If the surrounds represent the outback and the courtyards the gardens, the lake is parkland. The area is somehow reminiscent of the English landscape gardens with a decided Australian accent, reflecting the park-like landscape of the southern Adelaide Hills. It is not just the trees, which are mainly eucalyptuses in variety, which provide the Australian feeling. It is also the birds. The birds are attracted by the extensive plantings and the water in the lake and they come in numbers and variety. All sorts of brightly coloured birds, cockatoos, rosellas, galahs and the rest, fly around the trees; a pelican is a frequent fisher in the lake.

[View of the Social Sciences North Courtyard]
The Social Sciences North courtyard

At the top of the arts side of the hill and, for the moment, the last building on that side, is the Law and Commerce Building in which Legal Studies resides.
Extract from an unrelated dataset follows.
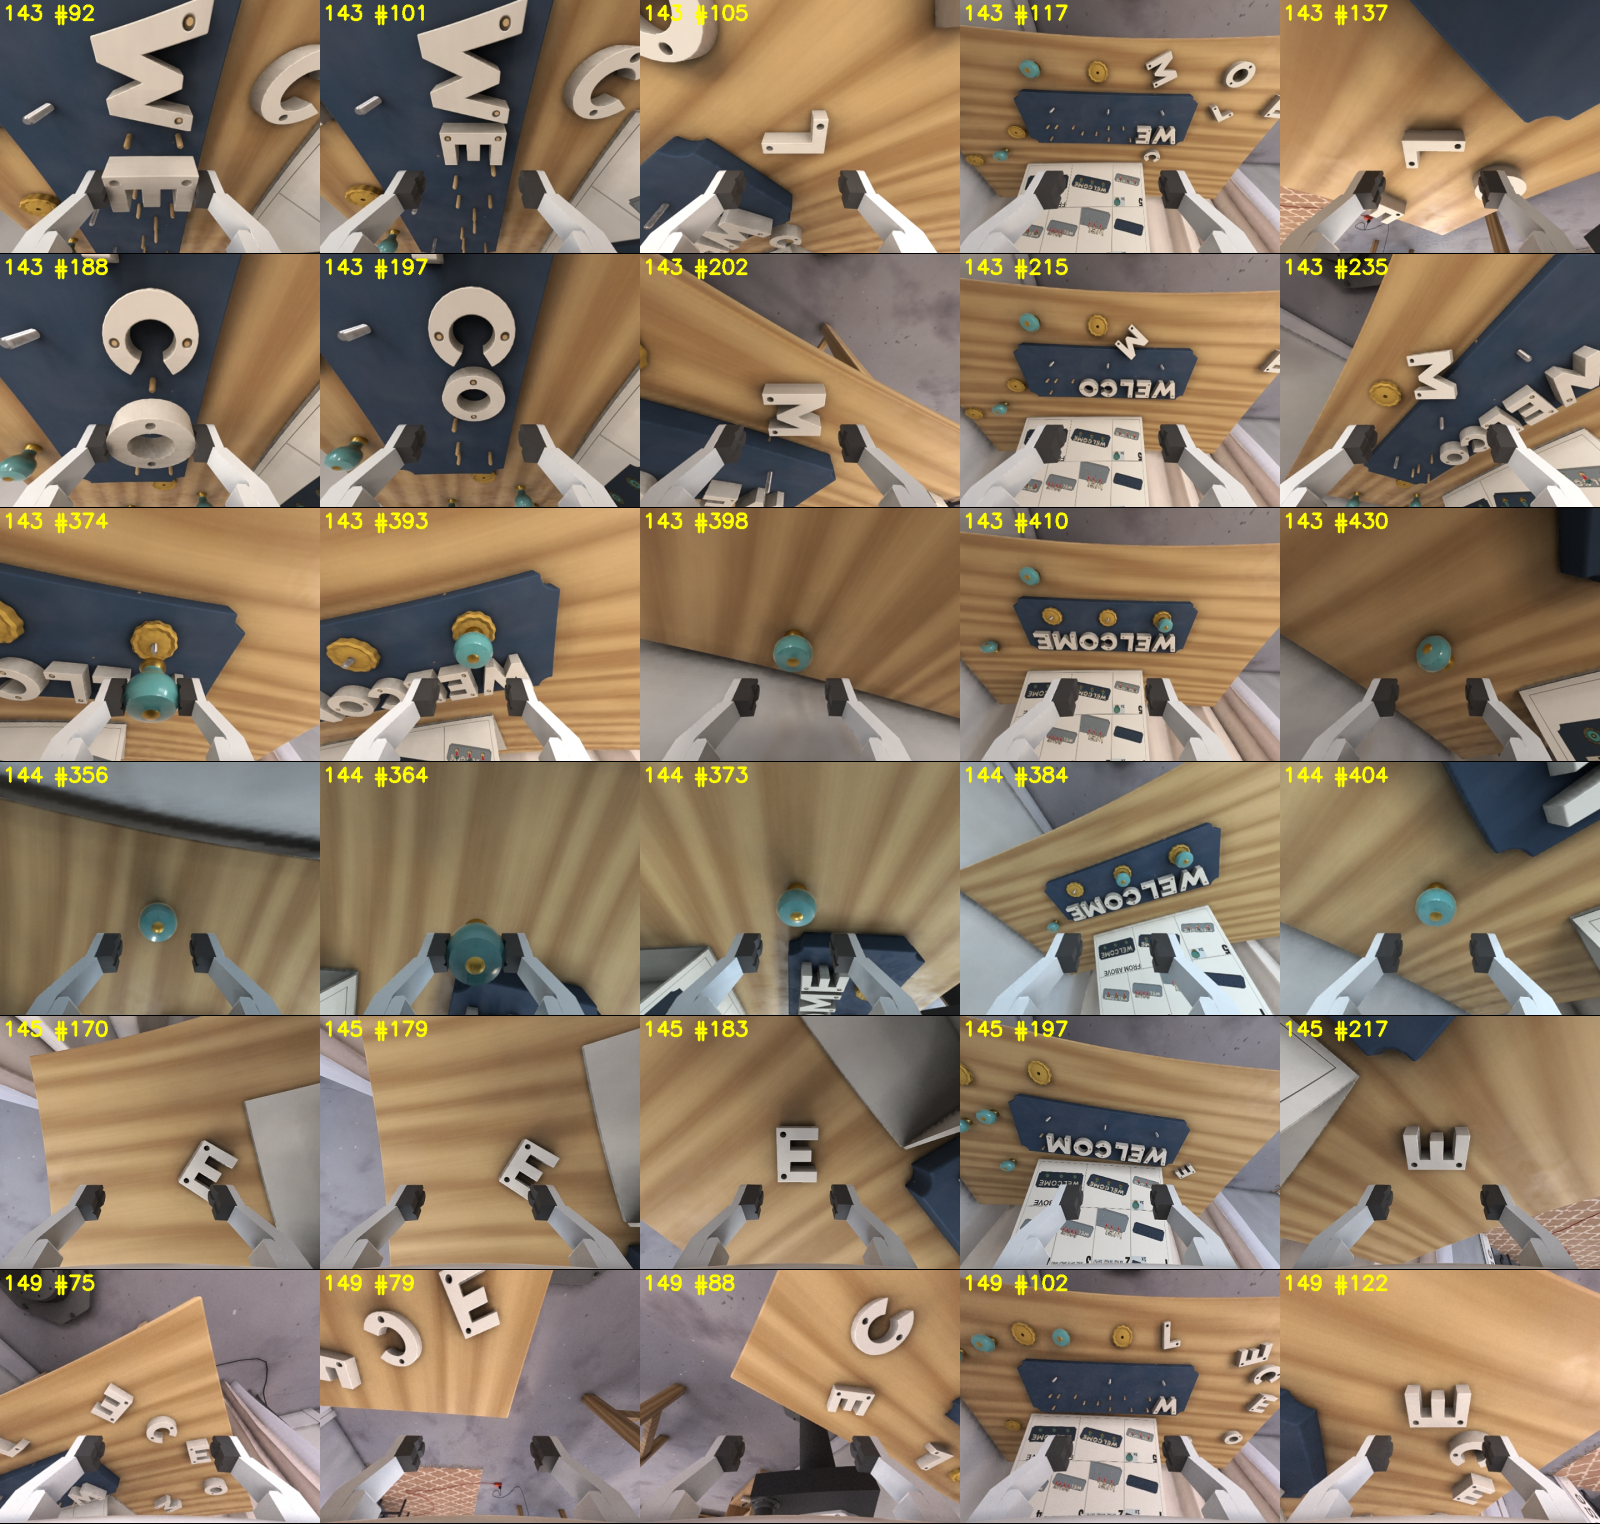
One is frequently told that the building has been awarded an architectural prize. And indeed it has but, creditable though it may be, the prize was not one of the major ones. The chief merit of the building is that it works; but it has other merits too. It uses the slope cleverly in the way that it incorporates two very large lecture rooms and a moot court on the lowest level. It also maintains the theme of the linked courtyards whilst providing a building which is, stylistically, as much of its time as all the others, though whether one calls it "high tech" or "post-modern" might be difficult to say. (You have to go about a kilometre from the university site to see what is, even on a world scale, a rarity, a deconstructionist building).

[View of the Social Sciences Courtyard]
The Social Sciences South Courtyard

In England it is difficult to think of many universities of the '60s whose sites are worth visiting for their own sakes - and the present writer visited most of them. The best parts of most of them are centred on buildings and landscapes which long pre-date the university itself. Flinders started with a bleak and windswept hill but is now a good site. It is not entirely without fault but it is a fine achievement. Whilst the usual high officials and important committees would, no doubt, have some claim to some of the credit, and the University architect certainly has a good claim to a lot of it, it may also be that the enthusiasm and commitment of the building department staff deserve the rest.